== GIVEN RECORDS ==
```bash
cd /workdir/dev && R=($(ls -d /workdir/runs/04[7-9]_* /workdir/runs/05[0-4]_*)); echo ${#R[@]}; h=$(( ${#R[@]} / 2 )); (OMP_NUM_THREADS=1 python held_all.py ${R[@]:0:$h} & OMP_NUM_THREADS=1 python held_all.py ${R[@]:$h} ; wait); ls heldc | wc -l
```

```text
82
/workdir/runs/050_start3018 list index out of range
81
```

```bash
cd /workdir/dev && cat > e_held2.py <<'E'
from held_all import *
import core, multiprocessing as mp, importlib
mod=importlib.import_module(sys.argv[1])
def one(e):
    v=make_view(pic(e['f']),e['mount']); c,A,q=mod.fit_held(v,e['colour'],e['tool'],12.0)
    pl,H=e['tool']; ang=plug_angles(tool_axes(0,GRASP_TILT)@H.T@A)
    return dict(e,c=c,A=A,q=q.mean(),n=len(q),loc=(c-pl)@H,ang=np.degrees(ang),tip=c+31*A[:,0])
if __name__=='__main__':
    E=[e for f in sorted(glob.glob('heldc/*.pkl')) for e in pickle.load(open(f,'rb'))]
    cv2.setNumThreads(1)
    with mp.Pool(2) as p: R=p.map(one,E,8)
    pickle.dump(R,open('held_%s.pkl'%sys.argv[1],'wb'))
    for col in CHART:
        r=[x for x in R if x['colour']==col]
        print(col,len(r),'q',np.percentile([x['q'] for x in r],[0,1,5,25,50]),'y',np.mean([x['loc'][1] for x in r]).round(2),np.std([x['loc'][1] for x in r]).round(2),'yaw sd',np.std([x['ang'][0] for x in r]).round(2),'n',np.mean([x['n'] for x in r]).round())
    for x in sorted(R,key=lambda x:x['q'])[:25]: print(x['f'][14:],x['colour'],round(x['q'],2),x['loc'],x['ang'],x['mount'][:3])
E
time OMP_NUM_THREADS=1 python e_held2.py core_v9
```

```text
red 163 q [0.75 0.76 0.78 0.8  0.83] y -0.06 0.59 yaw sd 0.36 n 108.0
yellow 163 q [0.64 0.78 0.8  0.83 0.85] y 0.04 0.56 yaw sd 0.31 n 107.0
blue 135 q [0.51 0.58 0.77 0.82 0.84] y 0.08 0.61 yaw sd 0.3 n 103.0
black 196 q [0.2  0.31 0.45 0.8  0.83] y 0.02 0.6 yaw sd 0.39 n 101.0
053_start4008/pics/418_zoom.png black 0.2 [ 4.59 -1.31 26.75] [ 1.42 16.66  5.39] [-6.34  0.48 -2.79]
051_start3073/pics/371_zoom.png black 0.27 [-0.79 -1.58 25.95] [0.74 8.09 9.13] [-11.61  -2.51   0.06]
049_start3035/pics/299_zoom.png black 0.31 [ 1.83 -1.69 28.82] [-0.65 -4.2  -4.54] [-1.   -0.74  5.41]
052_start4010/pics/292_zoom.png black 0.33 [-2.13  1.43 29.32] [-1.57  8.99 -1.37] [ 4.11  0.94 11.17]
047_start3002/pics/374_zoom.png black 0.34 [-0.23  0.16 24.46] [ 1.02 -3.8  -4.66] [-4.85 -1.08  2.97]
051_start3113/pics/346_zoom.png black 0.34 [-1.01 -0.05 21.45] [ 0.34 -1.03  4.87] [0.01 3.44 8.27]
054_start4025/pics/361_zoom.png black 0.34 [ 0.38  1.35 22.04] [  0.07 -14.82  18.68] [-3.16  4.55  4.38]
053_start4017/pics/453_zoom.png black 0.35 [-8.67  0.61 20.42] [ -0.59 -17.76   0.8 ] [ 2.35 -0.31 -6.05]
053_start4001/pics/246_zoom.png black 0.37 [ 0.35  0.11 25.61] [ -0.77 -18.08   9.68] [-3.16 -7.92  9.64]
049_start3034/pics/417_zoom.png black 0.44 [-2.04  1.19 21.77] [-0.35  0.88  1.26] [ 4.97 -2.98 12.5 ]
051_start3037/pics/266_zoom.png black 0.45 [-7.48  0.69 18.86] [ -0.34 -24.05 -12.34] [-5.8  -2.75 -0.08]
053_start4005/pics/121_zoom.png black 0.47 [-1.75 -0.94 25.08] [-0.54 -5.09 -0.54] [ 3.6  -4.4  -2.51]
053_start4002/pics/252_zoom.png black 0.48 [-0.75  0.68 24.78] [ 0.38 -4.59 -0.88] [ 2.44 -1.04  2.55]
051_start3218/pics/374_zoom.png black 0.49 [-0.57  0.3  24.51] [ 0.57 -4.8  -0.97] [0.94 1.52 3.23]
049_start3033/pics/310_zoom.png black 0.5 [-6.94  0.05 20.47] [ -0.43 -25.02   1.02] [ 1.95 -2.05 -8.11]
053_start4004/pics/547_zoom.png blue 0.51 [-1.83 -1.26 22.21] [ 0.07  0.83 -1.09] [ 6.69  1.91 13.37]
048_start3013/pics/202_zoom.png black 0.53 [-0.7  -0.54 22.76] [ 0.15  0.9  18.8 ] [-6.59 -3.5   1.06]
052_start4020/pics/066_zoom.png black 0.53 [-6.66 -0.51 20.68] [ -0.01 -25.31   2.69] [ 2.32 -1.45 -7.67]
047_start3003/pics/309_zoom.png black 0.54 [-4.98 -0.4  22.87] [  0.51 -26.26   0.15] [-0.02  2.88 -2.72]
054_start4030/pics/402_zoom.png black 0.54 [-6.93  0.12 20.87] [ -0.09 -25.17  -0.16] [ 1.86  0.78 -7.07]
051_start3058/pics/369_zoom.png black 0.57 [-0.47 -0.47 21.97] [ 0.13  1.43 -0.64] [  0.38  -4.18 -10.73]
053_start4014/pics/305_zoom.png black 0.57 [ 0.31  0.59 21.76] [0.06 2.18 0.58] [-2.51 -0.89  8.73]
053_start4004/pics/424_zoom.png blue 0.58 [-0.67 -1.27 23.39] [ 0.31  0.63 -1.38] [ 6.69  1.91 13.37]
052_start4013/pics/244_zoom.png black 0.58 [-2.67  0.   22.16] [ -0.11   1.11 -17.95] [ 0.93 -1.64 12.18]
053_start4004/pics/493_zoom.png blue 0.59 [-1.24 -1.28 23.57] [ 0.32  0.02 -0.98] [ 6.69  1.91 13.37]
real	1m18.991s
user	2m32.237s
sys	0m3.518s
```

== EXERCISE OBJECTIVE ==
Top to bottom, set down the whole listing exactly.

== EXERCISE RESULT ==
```bash
cd /workdir/dev && R=($(ls -d /workdir/runs/04[7-9]_* /workdir/runs/05[0-4]_*)); echo ${#R[@]}; h=$(( ${#R[@]} / 2 )); (OMP_NUM_THREADS=1 python held_all.py ${R[@]:0:$h} & OMP_NUM_THREADS=1 python held_all.py ${R[@]:$h} ; wait); ls heldc | wc -l
```

```text
82
/workdir/runs/050_start3018 list index out of range
81
```

```bash
cd /workdir/dev && cat > e_held2.py <<'E'
from held_all import *
import core, multiprocessing as mp, importlib
mod=importlib.import_module(sys.argv[1])
def one(e):
    v=make_view(pic(e['f']),e['mount']); c,A,q=mod.fit_held(v,e['colour'],e['tool'],12.0)
    pl,H=e['tool']; ang=plug_angles(tool_axes(0,GRASP_TILT)@H.T@A)
    return dict(e,c=c,A=A,q=q.mean(),n=len(q),loc=(c-pl)@H,ang=np.degrees(ang),tip=c+31*A[:,0])
if __name__=='__main__':
    E=[e for f in sorted(glob.glob('heldc/*.pkl')) for e in pickle.load(open(f,'rb'))]
    cv2.setNumThreads(1)
    with mp.Pool(2) as p: R=p.map(one,E,8)
    pickle.dump(R,open('held_%s.pkl'%sys.argv[1],'wb'))
    for col in CHART:
        r=[x for x in R if x['colour']==col]
        print(col,len(r),'q',np.percentile([x['q'] for x in r],[0,1,5,25,50]),'y',np.mean([x['loc'][1] for x in r]).round(2),np.std([x['loc'][1] for x in r]).round(2),'yaw sd',np.std([x['ang'][0] for x in r]).round(2),'n',np.mean([x['n'] for x in r]).round())
    for x in sorted(R,key=lambda x:x['q'])[:25]: print(x['f'][14:],x['colour'],round(x['q'],2),x['loc'],x['ang'],x['mount'][:3])
E
time OMP_NUM_THREADS=1 python e_held2.py core_v9
```

```text
red 163 q [0.75 0.76 0.78 0.8  0.83] y -0.06 0.59 yaw sd 0.36 n 108.0
yellow 163 q [0.64 0.78 0.8  0.83 0.85] y 0.04 0.56 yaw sd 0.31 n 107.0
blue 135 q [0.51 0.58 0.77 0.82 0.84] y 0.08 0.61 yaw sd 0.3 n 103.0
black 196 q [0.2  0.31 0.45 0.8  0.83] y 0.02 0.6 yaw sd 0.39 n 101.0
053_start4008/pics/418_zoom.png black 0.2 [ 4.59 -1.31 26.75] [ 1.42 16.66  5.39] [-6.34  0.48 -2.79]
051_start3073/pics/371_zoom.png black 0.27 [-0.79 -1.58 25.95] [0.74 8.09 9.13] [-11.61  -2.51   0.06]
049_start3035/pics/299_zoom.png black 0.31 [ 1.83 -1.69 28.82] [-0.65 -4.2  -4.54] [-1.   -0.74  5.41]
052_start4010/pics/292_zoom.png black 0.33 [-2.13  1.43 29.32] [-1.57  8.99 -1.37] [ 4.11  0.94 11.17]
047_start3002/pics/374_zoom.png black 0.34 [-0.23  0.16 24.46] [ 1.02 -3.8  -4.66] [-4.85 -1.08  2.97]
051_start3113/pics/346_zoom.png black 0.34 [-1.01 -0.05 21.45] [ 0.34 -1.03  4.87] [0.01 3.44 8.27]
054_start4025/pics/361_zoom.png black 0.34 [ 0.38  1.35 22.04] [  0.07 -14.82  18.68] [-3.16  4.55  4.38]
053_start4017/pics/453_zoom.png black 0.35 [-8.67  0.61 20.42] [ -0.59 -17.76   0.8 ] [ 2.35 -0.31 -6.05]
053_start4001/pics/246_zoom.png black 0.37 [ 0.35  0.11 25.61] [ -0.77 -18.08   9.68] [-3.16 -7.92  9.64]
049_start3034/pics/417_zoom.png black 0.44 [-2.04  1.19 21.77] [-0.35  0.88  1.26] [ 4.97 -2.98 12.5 ]
051_start3037/pics/266_zoom.png black 0.45 [-7.48  0.69 18.86] [ -0.34 -24.05 -12.34] [-5.8  -2.75 -0.08]
053_start4005/pics/121_zoom.png black 0.47 [-1.75 -0.94 25.08] [-0.54 -5.09 -0.54] [ 3.6  -4.4  -2.51]
053_start4002/pics/252_zoom.png black 0.48 [-0.75  0.68 24.78] [ 0.38 -4.59 -0.88] [ 2.44 -1.04  2.55]
051_start3218/pics/374_zoom.png black 0.49 [-0.57  0.3  24.51] [ 0.57 -4.8  -0.97] [0.94 1.52 3.23]
049_start3033/pics/310_zoom.png black 0.5 [-6.94  0.05 20.47] [ -0.43 -25.02   1.02] [ 1.95 -2.05 -8.11]
053_start4004/pics/547_zoom.png blue 0.51 [-1.83 -1.26 22.21] [ 0.07  0.83 -1.09] [ 6.69  1.91 13.37]
048_start3013/pics/202_zoom.png black 0.53 [-0.7  -0.54 22.76] [ 0.15  0.9  18.8 ] [-6.59 -3.5   1.06]
052_start4020/pics/066_zoom.png black 0.53 [-6.66 -0.51 20.68] [ -0.01 -25.31   2.69] [ 2.32 -1.45 -7.67]
047_start3003/pics/309_zoom.png black 0.54 [-4.98 -0.4  22.87] [  0.51 -26.26   0.15] [-0.02  2.88 -2.72]
054_start4030/pics/402_zoom.png black 0.54 [-6.93  0.12 20.87] [ -0.09 -25.17  -0.16] [ 1.86  0.78 -7.07]
051_start3058/pics/369_zoom.png black 0.57 [-0.47 -0.47 21.97] [ 0.13  1.43 -0.64] [  0.38  -4.18 -10.73]
053_start4014/pics/305_zoom.png black 0.57 [ 0.31  0.59 21.76] [0.06 2.18 0.58] [-2.51 -0.89  8.73]
053_start4004/pics/424_zoom.png blue 0.58 [-0.67 -1.27 23.39] [ 0.31  0.63 -1.38] [ 6.69  1.91 13.37]
052_start4013/pics/244_zoom.png black 0.58 [-2.67  0.   22.16] [ -0.11   1.11 -17.95] [ 0.93 -1.64 12.18]
053_start4004/pics/493_zoom.png blue 0.59 [-1.24 -1.28 23.57] [ 0.32  0.02 -0.98] [ 6.69  1.91 13.37]
real	1m18.991s
user	2m32.237s
sys	0m3.518s
```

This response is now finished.